The Key to Growth and Relevance
Firms, today, are constantly challenged to avoid commoditization and remain relevant. At the same time, they have the greatest opportunity to position themselves as the most trusted business advisor and offer higher value services that clients want, need and are willing to pay for.
In other words, you are too busy doing traditional compliance work in order to play above the line, where the margins are greater, and there is less competition, especially when services are packaged for the client. Let me explain the above and below-the-line services with the following graphic:
First, let me say this is an “and,” not an “or,” proposition, based upon several factors in today’s market. Here are the factors:
- Availability of talent
- Competition from within and outside of the profession
- Technology is making many services below the line obsolete or less valuable
- Demand for real-time data via mobile devices
The old saying that clients often value what CPAs give away more than they value the services they charge for is certainly true. Most CPAs admit that they are capable of playing above the line, yet not generally by design and, often, don’t charge what their advisory services are worth. Why not? Most will answer that they either haven’t thought about it, or have been too busy focusing on below-the-line services to formalize and price their above-the-line services.
Any good marketing or sales person’s approach would be to start at Level 3 with Strategic Advisory Services. Through the Strategic Planning process, most clients will identify their top priorities, and frequently, there are services from all levels involved. Traditionally, the majority of CPAs start at the compliance level, thinking they can expand into the higher value services, but too often, they get trapped in the compliance level services and never seem to escape. Often, they may wonder why other advisors get the opportunities to provide these services when they, or others in their firms, could have provided the services at a competitive rate and with the same or greater degree of professionalism. The answer is generally attributable to the fact that most accountants are focused on chargeable time and not on marketing and sales. I know there are those who are exceptions, yet one of the first questions asked in firm meetings is about whether time spent with clients in conversations about new opportunities is chargeable! Too often, the question comes from a partner.
To escape from the commoditization trap, firms don’t need the full-service brand, especially if the brand is based upon commoditized services. In fact, a common error that many firms make is to focus on too many niches and, therefore, have little or no specialization. More importantly, they need to listen to their best clients and see what services they want. Clients will pay more for something they want than for something they need. Remember Pareto’s principle, or the 80-20 rule? 20% of your clients produce 80% of your revenue, yet many firms are allowing the other 80% to create a work environment where young talent is often leaving the profession. I suggest a three-step approach that sounds relatively easy, but is often difficult for small- and medium-sized firms to accomplish. Here’s the three-step approach:
- Determine your top 2-3 market niches, and focus on them.
- Identify target clients, and filter criteria for new and existing clients.

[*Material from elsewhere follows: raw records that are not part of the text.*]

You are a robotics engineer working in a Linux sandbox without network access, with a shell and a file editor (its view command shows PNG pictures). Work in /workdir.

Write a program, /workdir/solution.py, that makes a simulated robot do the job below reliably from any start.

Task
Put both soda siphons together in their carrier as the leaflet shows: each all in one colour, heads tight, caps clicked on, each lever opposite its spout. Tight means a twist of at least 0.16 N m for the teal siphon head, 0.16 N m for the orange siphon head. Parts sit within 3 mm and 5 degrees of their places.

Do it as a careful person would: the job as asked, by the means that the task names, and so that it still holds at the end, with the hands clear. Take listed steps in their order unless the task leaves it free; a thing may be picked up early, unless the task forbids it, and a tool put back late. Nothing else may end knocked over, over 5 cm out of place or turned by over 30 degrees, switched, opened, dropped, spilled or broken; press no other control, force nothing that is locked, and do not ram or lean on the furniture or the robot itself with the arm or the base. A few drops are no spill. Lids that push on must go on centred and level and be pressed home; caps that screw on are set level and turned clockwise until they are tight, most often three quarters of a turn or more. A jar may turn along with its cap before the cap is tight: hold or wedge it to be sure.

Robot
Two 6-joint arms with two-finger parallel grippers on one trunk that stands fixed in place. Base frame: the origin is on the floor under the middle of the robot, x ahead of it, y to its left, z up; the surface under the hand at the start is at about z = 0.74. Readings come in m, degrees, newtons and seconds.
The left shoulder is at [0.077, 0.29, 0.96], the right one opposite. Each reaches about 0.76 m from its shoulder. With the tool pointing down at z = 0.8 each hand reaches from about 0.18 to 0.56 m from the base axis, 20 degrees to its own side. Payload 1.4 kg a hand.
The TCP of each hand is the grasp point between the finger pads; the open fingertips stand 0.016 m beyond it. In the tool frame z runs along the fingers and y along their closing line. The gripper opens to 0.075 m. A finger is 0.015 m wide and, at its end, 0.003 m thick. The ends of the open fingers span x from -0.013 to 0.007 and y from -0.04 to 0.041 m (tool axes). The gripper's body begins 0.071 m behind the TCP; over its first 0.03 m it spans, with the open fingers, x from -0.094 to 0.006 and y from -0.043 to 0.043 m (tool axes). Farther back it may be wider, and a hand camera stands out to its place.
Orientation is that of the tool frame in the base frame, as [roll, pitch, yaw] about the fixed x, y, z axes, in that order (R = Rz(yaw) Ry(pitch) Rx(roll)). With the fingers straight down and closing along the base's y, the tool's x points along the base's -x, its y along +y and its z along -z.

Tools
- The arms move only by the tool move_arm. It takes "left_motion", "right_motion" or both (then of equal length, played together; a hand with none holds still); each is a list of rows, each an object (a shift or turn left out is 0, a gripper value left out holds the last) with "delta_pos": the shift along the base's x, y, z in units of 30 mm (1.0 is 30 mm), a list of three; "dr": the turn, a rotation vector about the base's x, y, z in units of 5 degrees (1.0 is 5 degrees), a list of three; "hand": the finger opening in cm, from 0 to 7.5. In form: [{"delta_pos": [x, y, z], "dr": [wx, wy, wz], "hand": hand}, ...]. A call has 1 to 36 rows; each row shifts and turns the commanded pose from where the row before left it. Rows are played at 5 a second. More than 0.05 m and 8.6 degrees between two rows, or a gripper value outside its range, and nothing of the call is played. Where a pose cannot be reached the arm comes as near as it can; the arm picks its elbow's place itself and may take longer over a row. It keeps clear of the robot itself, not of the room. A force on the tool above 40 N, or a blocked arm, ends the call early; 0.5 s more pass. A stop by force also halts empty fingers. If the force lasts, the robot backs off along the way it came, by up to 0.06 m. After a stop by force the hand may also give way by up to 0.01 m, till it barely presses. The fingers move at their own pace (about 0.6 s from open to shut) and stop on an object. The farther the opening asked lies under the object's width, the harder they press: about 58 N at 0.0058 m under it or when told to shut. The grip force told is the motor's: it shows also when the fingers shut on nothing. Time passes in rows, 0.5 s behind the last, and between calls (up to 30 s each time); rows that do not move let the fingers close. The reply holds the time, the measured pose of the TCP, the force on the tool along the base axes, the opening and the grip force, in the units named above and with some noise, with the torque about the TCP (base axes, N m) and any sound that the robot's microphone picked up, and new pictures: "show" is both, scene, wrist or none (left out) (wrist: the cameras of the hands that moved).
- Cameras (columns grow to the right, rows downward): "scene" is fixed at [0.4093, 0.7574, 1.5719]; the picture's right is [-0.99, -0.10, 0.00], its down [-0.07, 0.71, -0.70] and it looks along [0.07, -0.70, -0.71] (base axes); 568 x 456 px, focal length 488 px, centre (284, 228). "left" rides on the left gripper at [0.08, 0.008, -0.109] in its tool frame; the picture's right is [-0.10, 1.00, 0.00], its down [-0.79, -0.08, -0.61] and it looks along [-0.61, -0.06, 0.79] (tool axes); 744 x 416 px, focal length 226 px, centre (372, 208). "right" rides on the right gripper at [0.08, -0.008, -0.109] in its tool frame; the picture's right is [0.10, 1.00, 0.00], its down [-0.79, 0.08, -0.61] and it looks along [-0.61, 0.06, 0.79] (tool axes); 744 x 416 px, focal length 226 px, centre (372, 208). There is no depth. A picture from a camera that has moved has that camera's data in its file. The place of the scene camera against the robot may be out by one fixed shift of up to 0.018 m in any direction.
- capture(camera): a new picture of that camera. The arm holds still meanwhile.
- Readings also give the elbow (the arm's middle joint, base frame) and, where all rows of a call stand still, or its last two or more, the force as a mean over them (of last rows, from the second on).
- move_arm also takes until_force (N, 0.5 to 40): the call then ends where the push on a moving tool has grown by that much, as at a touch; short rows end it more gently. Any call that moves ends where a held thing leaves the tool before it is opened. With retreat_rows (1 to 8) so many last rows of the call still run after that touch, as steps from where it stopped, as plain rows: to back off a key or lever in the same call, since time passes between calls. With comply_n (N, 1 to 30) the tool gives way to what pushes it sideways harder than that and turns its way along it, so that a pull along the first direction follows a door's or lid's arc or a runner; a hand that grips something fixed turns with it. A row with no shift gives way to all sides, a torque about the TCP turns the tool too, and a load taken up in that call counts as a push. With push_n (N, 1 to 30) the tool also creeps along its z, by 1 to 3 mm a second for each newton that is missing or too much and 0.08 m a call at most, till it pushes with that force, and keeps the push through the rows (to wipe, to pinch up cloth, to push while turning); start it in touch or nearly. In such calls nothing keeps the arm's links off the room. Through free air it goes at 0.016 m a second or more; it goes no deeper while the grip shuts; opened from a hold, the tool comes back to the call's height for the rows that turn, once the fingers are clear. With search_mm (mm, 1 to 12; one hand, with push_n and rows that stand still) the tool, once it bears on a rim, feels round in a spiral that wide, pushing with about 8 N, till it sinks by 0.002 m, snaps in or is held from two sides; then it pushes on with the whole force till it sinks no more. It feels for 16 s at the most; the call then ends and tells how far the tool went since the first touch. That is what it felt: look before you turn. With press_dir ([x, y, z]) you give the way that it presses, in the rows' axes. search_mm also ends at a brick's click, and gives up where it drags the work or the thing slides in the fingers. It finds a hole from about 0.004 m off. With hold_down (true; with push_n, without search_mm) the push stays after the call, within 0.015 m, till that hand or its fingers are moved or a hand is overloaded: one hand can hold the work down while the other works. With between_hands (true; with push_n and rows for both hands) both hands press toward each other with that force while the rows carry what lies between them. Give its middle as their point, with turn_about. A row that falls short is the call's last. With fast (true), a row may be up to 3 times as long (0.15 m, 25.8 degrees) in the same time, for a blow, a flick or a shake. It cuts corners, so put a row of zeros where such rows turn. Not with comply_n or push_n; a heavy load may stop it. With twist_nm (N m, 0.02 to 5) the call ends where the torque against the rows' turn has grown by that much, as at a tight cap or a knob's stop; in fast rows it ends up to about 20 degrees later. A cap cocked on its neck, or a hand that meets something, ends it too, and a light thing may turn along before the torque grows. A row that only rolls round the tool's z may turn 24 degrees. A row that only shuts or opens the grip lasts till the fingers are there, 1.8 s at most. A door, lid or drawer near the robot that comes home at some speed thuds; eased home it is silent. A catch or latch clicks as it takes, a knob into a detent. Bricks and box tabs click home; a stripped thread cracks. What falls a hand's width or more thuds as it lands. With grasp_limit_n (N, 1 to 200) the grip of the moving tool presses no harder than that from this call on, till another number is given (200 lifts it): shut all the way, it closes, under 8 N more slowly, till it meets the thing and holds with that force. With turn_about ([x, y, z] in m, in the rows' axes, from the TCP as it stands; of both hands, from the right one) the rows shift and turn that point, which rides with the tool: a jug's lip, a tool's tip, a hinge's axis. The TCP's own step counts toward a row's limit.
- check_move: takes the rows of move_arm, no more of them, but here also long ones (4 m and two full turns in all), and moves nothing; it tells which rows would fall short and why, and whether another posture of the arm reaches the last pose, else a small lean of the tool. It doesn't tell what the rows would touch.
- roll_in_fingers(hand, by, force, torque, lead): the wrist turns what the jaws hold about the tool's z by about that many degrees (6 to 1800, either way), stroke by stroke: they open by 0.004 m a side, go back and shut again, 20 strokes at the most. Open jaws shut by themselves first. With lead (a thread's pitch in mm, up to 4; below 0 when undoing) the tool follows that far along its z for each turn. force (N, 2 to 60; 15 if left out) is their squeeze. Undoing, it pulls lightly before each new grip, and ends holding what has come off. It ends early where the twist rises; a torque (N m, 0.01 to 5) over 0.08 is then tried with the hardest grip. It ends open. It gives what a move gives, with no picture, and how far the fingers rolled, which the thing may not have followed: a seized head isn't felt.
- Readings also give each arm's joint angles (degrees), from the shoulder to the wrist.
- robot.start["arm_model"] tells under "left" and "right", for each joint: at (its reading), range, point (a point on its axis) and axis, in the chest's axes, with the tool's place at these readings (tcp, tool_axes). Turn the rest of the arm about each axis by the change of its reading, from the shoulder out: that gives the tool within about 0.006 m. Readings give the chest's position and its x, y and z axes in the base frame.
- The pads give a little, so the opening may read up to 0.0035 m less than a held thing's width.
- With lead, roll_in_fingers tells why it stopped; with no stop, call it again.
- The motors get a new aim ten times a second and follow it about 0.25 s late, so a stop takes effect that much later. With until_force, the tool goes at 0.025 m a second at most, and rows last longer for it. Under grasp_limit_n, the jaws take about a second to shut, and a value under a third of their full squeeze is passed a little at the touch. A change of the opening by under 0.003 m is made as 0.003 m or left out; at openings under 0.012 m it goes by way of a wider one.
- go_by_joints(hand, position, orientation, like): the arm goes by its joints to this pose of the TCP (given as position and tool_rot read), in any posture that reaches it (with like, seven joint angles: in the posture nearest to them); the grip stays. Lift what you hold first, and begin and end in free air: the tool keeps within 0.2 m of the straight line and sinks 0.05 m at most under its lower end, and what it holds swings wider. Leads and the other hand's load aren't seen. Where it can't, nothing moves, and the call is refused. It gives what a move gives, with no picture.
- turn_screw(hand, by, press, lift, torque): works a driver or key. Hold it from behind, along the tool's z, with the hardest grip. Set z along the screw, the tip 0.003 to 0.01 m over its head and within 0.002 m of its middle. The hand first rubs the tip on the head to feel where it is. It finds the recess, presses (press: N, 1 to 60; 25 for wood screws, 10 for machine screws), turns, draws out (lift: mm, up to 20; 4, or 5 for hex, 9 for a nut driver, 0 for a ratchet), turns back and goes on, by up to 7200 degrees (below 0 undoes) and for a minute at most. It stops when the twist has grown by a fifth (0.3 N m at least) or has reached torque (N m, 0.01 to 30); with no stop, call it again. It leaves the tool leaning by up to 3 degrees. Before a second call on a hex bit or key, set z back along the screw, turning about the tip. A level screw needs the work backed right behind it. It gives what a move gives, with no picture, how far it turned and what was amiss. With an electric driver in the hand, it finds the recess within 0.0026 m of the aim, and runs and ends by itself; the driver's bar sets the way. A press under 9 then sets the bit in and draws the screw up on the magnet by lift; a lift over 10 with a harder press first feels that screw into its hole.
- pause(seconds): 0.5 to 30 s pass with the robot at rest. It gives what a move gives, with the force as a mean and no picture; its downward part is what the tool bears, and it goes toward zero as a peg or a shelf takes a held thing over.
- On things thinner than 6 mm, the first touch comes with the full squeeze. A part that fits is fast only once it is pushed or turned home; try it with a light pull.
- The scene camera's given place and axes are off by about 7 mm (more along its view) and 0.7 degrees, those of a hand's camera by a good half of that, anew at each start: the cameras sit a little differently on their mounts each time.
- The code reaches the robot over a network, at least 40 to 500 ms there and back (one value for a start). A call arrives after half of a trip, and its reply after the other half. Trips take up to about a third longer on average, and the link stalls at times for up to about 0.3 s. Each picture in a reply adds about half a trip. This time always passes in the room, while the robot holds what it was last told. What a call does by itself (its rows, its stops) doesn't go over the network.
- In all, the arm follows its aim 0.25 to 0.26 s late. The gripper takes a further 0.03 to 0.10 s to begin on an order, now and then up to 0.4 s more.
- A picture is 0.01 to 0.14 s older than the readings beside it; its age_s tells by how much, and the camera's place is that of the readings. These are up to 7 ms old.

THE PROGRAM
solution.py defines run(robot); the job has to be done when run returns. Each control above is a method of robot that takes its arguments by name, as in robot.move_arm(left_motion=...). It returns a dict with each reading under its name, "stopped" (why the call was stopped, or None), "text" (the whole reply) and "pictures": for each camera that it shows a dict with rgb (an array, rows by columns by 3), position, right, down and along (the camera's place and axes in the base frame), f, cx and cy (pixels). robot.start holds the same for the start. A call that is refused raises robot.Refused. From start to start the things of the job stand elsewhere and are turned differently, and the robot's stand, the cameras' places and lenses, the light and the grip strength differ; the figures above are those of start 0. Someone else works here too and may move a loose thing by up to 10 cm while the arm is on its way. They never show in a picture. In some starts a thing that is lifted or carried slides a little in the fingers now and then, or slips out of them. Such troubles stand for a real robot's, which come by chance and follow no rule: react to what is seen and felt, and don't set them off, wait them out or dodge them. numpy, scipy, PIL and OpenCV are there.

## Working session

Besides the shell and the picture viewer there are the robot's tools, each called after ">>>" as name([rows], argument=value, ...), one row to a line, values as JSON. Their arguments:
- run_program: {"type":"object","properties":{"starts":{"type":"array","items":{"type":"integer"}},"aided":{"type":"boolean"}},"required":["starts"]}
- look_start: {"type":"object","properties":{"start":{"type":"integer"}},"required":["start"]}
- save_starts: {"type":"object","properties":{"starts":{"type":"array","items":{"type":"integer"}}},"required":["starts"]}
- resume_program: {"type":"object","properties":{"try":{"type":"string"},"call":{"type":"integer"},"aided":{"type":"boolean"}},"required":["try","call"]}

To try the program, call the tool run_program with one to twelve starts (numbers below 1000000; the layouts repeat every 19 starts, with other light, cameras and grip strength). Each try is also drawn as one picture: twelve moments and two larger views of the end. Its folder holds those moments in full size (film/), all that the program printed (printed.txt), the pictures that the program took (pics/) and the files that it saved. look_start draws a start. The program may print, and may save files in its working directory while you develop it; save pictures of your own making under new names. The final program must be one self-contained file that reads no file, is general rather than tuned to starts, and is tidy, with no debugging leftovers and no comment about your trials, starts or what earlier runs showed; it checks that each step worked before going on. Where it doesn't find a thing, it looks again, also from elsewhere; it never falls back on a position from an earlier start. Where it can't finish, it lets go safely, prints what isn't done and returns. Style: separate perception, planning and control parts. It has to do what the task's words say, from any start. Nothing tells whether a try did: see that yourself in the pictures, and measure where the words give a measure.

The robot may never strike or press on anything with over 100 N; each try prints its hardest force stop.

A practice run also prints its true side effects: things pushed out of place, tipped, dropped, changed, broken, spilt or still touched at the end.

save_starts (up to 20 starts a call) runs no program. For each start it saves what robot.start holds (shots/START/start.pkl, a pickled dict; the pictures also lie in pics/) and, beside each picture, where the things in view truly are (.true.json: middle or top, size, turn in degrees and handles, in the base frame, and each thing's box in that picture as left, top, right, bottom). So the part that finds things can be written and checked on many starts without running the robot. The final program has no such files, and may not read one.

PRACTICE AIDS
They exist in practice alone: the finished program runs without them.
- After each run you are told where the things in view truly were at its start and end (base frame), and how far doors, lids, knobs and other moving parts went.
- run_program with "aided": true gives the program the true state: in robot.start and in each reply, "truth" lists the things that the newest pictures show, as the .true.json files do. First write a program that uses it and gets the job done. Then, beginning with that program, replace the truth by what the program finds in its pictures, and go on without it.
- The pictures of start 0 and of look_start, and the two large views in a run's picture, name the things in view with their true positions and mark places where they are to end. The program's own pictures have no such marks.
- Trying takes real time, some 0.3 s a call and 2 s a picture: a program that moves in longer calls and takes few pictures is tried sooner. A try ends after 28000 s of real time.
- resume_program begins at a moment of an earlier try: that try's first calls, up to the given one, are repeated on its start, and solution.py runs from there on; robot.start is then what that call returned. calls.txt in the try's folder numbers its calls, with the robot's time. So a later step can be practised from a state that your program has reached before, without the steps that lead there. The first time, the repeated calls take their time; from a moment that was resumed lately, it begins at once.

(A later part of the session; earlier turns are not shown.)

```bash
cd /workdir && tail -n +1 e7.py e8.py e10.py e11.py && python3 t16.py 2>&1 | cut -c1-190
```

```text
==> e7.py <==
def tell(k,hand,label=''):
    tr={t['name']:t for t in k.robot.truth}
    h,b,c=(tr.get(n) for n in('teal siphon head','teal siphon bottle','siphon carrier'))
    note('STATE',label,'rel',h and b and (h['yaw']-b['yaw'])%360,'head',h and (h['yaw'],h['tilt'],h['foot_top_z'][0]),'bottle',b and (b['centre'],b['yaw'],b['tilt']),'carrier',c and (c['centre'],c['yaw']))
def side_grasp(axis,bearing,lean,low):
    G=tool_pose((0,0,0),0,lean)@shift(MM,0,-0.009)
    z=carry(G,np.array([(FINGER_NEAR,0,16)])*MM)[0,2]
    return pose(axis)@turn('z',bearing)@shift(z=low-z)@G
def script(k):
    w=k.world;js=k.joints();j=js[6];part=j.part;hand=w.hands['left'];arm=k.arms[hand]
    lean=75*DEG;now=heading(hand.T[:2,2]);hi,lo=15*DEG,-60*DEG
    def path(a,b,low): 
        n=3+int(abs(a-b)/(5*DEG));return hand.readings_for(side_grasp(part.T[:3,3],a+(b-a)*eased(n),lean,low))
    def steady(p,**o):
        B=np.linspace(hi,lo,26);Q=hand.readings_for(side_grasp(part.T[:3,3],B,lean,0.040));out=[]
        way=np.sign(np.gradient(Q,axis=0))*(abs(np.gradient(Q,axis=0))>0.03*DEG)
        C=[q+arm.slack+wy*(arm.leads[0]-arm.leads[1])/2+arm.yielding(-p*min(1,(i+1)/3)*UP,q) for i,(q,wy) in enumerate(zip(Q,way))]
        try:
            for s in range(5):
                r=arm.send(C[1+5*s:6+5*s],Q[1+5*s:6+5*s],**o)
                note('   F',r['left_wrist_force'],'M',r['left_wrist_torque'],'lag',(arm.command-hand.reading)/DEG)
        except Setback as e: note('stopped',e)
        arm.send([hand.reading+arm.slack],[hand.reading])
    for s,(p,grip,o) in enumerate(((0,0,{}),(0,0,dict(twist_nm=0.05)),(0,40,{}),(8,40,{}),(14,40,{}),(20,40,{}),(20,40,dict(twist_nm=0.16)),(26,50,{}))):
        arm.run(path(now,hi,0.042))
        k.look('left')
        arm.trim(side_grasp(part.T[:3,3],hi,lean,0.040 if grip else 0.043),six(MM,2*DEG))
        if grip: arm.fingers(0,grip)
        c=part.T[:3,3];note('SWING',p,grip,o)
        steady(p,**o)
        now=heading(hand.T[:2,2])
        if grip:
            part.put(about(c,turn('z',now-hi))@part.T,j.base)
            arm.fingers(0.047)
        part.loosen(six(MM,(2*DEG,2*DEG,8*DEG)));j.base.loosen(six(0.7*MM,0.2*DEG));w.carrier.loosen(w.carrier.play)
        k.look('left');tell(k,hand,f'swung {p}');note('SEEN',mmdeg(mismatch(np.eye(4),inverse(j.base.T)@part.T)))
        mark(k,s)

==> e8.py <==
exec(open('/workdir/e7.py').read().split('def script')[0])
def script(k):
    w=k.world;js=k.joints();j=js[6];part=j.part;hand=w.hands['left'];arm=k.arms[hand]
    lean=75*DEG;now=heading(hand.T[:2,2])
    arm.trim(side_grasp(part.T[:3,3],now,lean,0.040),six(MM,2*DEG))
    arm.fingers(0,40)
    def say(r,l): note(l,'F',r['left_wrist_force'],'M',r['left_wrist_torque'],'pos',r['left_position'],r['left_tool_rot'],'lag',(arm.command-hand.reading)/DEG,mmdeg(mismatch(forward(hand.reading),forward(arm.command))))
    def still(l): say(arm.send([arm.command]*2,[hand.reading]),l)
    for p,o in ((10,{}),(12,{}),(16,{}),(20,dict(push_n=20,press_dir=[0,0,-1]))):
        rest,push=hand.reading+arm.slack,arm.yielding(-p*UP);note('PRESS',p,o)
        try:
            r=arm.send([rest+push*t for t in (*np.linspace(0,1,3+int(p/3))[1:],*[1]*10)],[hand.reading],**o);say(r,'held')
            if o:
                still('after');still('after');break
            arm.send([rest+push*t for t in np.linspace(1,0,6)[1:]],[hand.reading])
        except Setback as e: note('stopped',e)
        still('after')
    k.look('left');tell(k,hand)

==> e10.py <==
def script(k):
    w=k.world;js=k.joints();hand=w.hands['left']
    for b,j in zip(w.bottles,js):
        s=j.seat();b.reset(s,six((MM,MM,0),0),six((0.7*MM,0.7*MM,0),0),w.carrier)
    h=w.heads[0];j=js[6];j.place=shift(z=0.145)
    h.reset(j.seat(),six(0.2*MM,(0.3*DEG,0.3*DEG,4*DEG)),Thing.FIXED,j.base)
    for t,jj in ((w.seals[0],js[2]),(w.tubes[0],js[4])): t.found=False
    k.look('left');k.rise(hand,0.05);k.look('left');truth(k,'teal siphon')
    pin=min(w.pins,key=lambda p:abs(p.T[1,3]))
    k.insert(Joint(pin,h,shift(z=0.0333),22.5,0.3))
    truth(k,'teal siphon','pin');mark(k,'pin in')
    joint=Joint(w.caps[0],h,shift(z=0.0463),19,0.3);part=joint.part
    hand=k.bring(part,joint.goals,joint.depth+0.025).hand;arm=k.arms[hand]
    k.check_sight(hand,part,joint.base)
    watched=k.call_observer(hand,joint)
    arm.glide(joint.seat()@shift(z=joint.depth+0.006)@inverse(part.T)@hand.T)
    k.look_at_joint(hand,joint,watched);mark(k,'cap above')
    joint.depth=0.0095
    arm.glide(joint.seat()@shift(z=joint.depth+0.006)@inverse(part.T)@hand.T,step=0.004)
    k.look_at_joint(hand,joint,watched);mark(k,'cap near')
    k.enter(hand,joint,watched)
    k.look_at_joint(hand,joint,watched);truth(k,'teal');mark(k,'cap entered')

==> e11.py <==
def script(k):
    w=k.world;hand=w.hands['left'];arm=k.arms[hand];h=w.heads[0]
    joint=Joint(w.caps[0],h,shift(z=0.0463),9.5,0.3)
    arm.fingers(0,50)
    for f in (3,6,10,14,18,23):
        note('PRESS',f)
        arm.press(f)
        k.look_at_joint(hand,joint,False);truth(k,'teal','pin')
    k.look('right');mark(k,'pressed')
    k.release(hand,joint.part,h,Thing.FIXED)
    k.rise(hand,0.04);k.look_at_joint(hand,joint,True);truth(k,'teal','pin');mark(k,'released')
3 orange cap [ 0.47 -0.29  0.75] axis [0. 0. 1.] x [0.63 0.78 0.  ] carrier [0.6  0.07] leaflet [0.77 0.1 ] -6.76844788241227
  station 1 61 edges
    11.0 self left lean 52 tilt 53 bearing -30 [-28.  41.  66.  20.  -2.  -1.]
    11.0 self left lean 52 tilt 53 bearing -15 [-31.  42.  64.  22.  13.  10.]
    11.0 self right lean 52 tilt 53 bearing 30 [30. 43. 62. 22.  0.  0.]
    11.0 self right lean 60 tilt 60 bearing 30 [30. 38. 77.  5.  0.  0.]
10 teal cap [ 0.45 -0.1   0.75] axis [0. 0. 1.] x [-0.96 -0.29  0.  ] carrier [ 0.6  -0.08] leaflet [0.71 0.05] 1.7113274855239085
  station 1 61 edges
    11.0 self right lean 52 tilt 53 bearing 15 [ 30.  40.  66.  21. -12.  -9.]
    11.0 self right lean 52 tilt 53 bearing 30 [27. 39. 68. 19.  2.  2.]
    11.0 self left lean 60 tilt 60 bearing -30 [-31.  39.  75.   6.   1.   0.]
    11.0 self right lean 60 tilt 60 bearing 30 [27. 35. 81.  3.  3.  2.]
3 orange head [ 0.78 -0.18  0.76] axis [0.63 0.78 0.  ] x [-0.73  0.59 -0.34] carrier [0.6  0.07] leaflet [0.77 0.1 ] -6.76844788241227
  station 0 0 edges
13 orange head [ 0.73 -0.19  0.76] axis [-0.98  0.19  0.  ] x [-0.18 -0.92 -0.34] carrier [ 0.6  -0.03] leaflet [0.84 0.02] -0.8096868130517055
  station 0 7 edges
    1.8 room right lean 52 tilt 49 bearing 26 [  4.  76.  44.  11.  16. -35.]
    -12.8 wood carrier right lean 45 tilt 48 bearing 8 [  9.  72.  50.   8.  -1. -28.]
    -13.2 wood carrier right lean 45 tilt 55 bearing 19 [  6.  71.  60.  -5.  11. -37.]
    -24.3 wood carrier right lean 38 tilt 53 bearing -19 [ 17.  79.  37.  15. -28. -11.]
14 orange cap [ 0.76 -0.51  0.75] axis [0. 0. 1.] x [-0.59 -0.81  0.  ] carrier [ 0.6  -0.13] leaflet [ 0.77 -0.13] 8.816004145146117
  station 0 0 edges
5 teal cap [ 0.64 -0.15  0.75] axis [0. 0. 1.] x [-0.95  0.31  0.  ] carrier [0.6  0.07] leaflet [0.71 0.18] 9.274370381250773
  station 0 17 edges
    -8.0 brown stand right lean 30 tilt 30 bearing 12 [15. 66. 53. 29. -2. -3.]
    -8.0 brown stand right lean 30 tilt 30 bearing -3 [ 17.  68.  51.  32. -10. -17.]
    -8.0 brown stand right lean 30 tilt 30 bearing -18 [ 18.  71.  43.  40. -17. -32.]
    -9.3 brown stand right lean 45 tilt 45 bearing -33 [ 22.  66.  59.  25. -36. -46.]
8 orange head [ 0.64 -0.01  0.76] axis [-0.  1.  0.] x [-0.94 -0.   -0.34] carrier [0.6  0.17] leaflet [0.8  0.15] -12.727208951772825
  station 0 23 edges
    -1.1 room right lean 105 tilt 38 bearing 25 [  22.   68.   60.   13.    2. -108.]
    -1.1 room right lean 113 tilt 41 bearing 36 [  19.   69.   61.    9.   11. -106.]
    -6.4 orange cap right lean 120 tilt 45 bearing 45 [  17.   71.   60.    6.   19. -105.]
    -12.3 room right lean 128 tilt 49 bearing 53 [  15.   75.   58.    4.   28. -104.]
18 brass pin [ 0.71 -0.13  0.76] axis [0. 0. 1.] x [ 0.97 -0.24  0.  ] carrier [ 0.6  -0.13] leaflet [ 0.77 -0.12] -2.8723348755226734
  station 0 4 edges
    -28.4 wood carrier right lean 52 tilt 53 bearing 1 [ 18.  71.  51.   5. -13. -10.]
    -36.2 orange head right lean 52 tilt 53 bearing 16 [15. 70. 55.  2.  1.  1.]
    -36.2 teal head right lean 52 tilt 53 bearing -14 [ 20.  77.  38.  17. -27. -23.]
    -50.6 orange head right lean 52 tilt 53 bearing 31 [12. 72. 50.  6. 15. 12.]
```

- Filter clients who do not fit the above criteria.
While this sounds relatively simple, it is generally a difficult change, due to existing partner compensation plans, relationships and fear of the unknown. In order to change, you must generally give something up and, in most cases, it is the smaller clients that only utilize one service. In many firms, this may be the small 1040 tax preparation work. Just remember, what got you to your size today won’t get you to the next level. It will take different strategies, and often times, different clients and people.
Your thinking will determine how you solve the problem and the results. The mentality to increase your revenue 10 times over will produce better results for the clients, opportunities for your talent and growth for the firm. Ask what value you can provide, in order to grow the existing client revenue 10 times. You will find that there are many services the client needs and wants above the line, other than tax return preparation.
Here are some criteria you might consider in developing a filtering system and identifying your target client:
- Use – Do they use more than one service? (The more services they use, the stickier they are.)
- Appreciation – Do they appreciate, and follow, the firm’s advice?
- Reward – Do they pay promptly and willingly?
- Enhancement – Do their services enhance the firm’s capabilities and niche markets?
- Risk – Are potential risks manageable?
- Referral – Does the client have a good reputation in the business community?
Regardless of the niches or industries, you should plan to offer services in all three levels: strategic, performance and compliance, even if you only start with one or two services in the strategic and performance levels. Firms of all sizes can easily start by offering strategic planning services at Level 3, and CFO services at Level 2. You should have these skills even if you have to work on your packaging, pricing and delivery skills.
By listening to your clients, you can quickly add additional services within your firm, or by meshing (sourcing) with others. Strategic planning makes sense, as you formalize a process that technical advisors often touch upon but don’t really address the client’s real business concerns and allocation of resources. By going through this process with the client, you identify ways your firm can provide resources to expedite their achievement of goals.
Packaging and pricing services from all levels makes the aggregated services more valuable, saves time and strengthens the relationship. To remain relevant and future ready, firms must meet the needs and wants of their clients. That requires:
We often refer to this as P3 Leadership. The platform (or collaborative technology – often called the Cloud) is the accelerator, and your talent must learn faster than the rate of change and the competition, in order to remain successful and future ready. If you don’t know how to get started, or have differing opinions in the firm, start with a Strategic Plan.